Tuesday, December 31, 2013

Belle Witwer, Ohio Black Widow Serial; Killer - 1901


FULL TEXT (Article 1 of 4): Daytona, O., Oct. 14. – Mrs. Mary Belle Witwer, who has been held as a suspected wholesale poisoner, was arraigned in police court this afternoon on the charge of murder in the first degree.

The affidavit was sworn to this morning by Chief Detective Frank McBride, and it is charged that she did willfully, purposely, and by means of poison, kill and murder Anna C. Pugh by them and there knowingly, purposely, and unlawfully administering a large quantity of poison, arsenic. When arraigned before Police Judge Snelker, Mrs. Witwer entered a plea of not guilty.

The hearing was set for 9 o’clock Friday morning. Before then Professor Howard of Columbus will have reported in his examination of the remains of two alleged victims of Mrs. Witwer – Mrs. Anna C. Pugh and Frank D. Witwer.

~ Meets the Challenge Calmly. ~

Mrs. Witwer displayed little sign of emotion in court. The prisoner was told today of the Middletown report that she had been married five times instead of four, and that had deserted her after a brief time, taking $400 of her money. She denied the story. There has been little found by the police in their investigations.
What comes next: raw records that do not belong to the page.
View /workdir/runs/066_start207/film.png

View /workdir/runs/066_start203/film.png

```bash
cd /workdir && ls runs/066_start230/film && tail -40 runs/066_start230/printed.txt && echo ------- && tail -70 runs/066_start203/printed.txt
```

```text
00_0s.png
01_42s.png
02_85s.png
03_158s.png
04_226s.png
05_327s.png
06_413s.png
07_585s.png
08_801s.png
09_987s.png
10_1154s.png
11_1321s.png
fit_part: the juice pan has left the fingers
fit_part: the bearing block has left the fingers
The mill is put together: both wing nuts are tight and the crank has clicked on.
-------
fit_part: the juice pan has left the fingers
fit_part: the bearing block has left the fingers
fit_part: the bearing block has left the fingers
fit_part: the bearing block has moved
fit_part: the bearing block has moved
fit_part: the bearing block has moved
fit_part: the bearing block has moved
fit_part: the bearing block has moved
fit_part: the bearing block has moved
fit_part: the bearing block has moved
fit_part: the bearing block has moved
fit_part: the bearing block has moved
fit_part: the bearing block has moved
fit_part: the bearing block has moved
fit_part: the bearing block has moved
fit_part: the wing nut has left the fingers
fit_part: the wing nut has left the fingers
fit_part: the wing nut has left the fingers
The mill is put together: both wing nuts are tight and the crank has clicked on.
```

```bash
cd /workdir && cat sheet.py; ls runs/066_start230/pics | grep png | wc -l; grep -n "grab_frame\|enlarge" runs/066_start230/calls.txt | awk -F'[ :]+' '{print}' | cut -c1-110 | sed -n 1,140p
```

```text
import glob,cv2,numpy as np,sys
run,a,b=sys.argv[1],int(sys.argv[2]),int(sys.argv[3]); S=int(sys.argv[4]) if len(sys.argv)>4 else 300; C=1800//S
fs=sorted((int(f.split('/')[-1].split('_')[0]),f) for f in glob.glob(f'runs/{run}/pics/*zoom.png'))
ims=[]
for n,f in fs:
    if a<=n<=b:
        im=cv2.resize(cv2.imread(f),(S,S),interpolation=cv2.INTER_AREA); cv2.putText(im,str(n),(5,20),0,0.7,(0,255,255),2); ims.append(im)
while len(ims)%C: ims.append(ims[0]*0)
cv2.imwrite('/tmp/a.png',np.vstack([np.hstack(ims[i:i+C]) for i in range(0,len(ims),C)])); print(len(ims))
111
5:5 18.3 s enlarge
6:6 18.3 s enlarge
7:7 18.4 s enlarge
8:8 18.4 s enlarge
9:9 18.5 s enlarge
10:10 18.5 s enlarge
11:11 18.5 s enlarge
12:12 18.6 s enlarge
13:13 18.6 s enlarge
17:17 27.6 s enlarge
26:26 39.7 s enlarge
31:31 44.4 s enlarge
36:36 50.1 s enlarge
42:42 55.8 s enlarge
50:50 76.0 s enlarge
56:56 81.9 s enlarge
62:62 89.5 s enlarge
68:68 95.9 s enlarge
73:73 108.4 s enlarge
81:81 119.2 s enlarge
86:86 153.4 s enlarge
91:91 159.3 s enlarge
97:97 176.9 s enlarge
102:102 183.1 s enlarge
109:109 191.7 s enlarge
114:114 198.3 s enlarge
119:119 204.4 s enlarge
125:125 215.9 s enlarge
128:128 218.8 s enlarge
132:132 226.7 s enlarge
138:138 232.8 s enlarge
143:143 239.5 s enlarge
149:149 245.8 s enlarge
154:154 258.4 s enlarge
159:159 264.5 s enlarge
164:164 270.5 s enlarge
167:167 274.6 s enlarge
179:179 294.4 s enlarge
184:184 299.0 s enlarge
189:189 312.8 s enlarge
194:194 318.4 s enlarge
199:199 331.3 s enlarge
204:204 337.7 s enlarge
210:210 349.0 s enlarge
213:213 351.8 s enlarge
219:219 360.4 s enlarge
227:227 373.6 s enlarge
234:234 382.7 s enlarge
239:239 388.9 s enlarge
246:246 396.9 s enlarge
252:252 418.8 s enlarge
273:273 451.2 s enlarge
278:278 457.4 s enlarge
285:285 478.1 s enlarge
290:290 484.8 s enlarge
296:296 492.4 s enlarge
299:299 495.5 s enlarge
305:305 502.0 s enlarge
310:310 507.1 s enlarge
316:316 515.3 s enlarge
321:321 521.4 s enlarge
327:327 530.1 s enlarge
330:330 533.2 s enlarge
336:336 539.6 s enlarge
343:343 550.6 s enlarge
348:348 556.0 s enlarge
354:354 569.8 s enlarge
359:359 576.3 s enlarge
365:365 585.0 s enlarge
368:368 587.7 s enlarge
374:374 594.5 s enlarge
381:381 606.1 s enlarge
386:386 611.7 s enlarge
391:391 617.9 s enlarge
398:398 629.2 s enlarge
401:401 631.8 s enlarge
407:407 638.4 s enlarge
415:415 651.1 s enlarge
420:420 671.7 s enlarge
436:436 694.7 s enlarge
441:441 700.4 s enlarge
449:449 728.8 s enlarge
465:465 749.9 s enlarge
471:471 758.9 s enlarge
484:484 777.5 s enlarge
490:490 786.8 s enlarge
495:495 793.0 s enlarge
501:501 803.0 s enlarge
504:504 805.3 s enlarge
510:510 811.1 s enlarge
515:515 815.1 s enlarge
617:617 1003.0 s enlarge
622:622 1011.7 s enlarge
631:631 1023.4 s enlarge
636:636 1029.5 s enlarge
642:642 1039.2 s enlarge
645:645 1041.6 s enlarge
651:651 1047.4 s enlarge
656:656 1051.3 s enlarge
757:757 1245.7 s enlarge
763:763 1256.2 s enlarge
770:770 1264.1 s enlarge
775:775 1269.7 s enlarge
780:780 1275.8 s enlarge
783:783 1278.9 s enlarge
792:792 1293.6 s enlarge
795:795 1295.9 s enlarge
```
The affidavit was filed today upon instructions from Coroner Hatcher and Chief of Police Whitaker, who, it is understood, had arranged with her attorney to either take this action or to release her.

Mrs. Witwer is seen by no one now except her attorney and the detectives. She declines all interviews.

~ Suspected of Causing Eighteen Deaths. ~

Although Mrs. Mary Belle Witwer is suspected of poisoning not fewer than eighteen persons – men, women, and children – among them four of her husbands, there is not at this

The analysis of telltale organs of two of the dead will be concluded within a few days, and then, if no poison is found, the woman must be set free. If these persons did not die of poison is found, then beyond all doubt all of the others died natural deaths.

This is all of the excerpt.